Les points faibles étaient de plus en nombreux mais les jumeaux échouaient encore à les exploiter.

Enfin, un défaut apparut dans la cuirasse devant chacun d'entre eux et ils se ruèrent dessus avec tant de hâte qu'ils se percutèrent l'un l'autre avec fracas.

À ce moment, leurs esprits étaient comme englués et Tanya lança la contre attaque.

Laissant de coté l'attaque des jumeaux, elle étendit son esprit et rencontra rapidement les deux qui l'attaquaient. Trop concentrés sur leur attaque, ils n'étaient pas en mesure d'assurer leur propre défense.

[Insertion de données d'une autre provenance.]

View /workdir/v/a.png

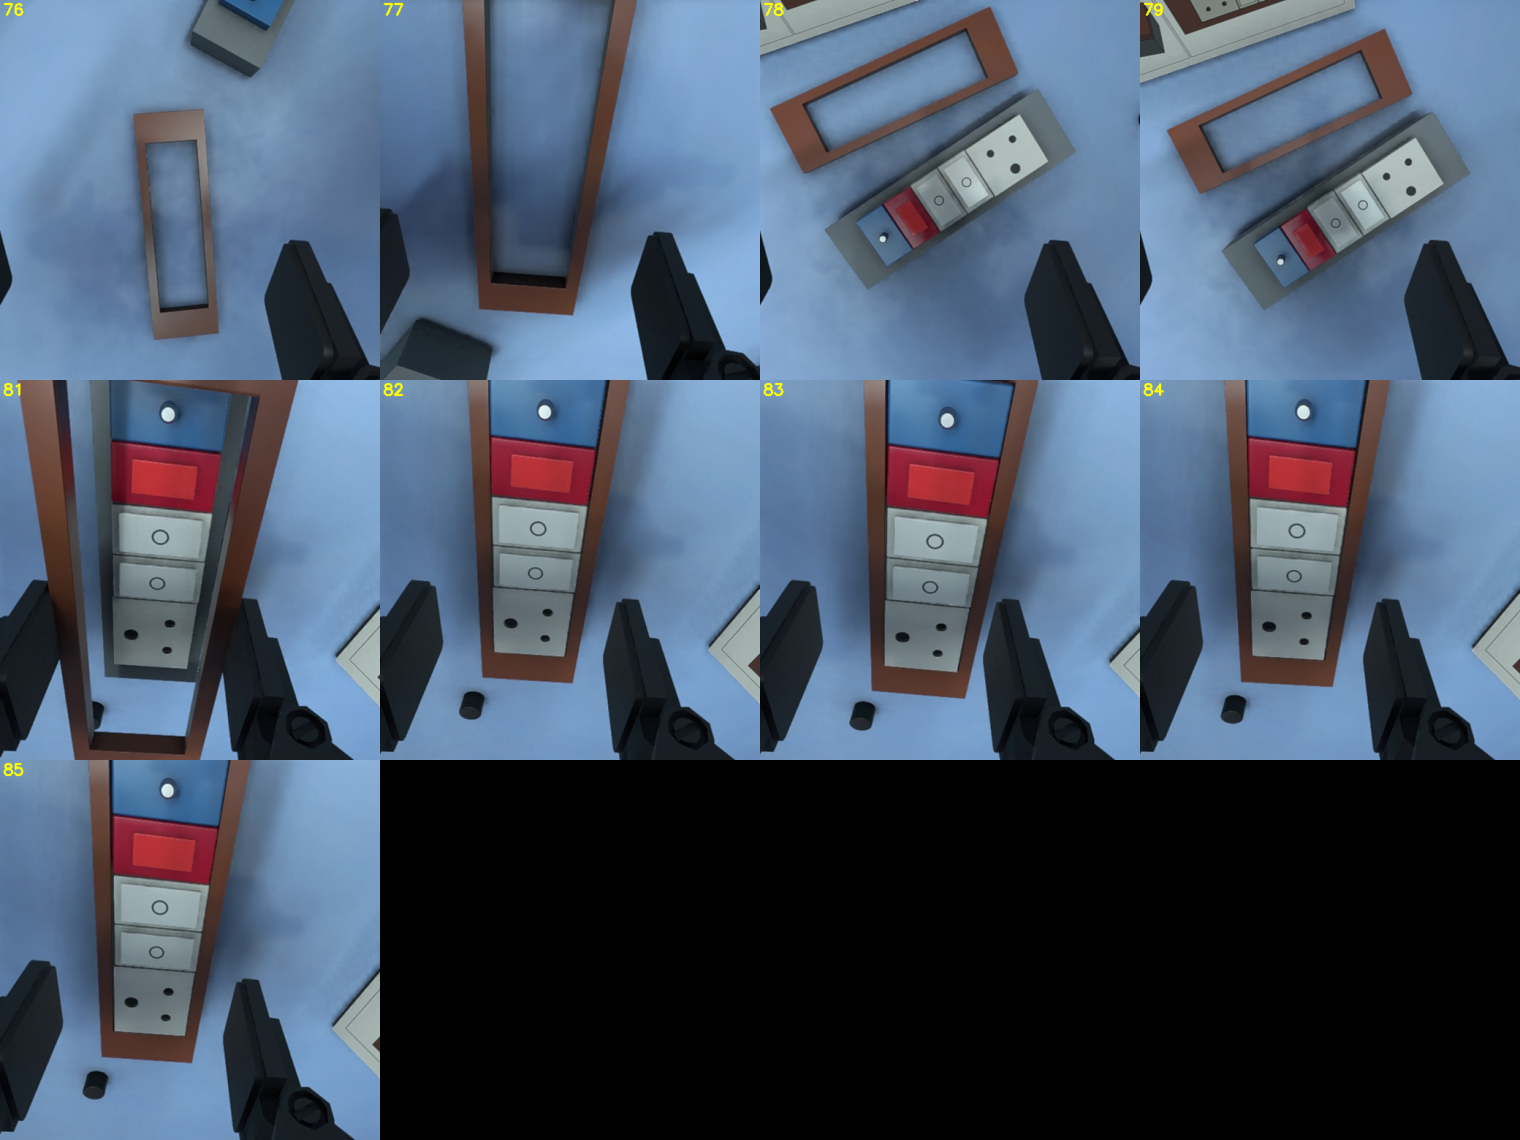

Ils se précipitèrent pour se protéger mais trop tard pour empêcher Tanya de se déchaîner, d'autant plus facilement qu'elle n'avait plus besoin de se concentrer sur sa défense.

Un glapissement aigu échappa à l'un des escogriffes.

En même temps, Tanya prit une pierre et la lança sur l'un de ses opposants.

Distrait, il se retira temporairement du combat. Tanya porta toute son attention sur l'autre et déploya sa puissance jusqu'à le contraindre à l'abandon. Quand l'autre revint à la charge, il ne put lutter.

‒ A force de combattre ensemble, vous ne savez pas comment combattre seul, fit-elle remarquer. Votre atout est un potentiel handicap.

‒ Ce n'est pas terminé, gronda l'un d'eux.

‒ A moins que vous ne souhaitiez laisser l'armée me voir vous donner une correction, je crains que si. Vous êtes dans l'armée de l'empire. Aucune place ne doit être laissée à l'insubordination. Sa majesté m'a chargée d'une mission et je la mènerai à bien. Si vous contestez sa décision, je vous laisse lui adresser directement vos récriminations. Toute initiative malvenue pourrait briser le plan. Aucune attaque ne sera lancée avant que j'en donne ordre. Il n'y a que sa majesté et le seigneur Murtagh qui puissent décider de changer cette stratégie.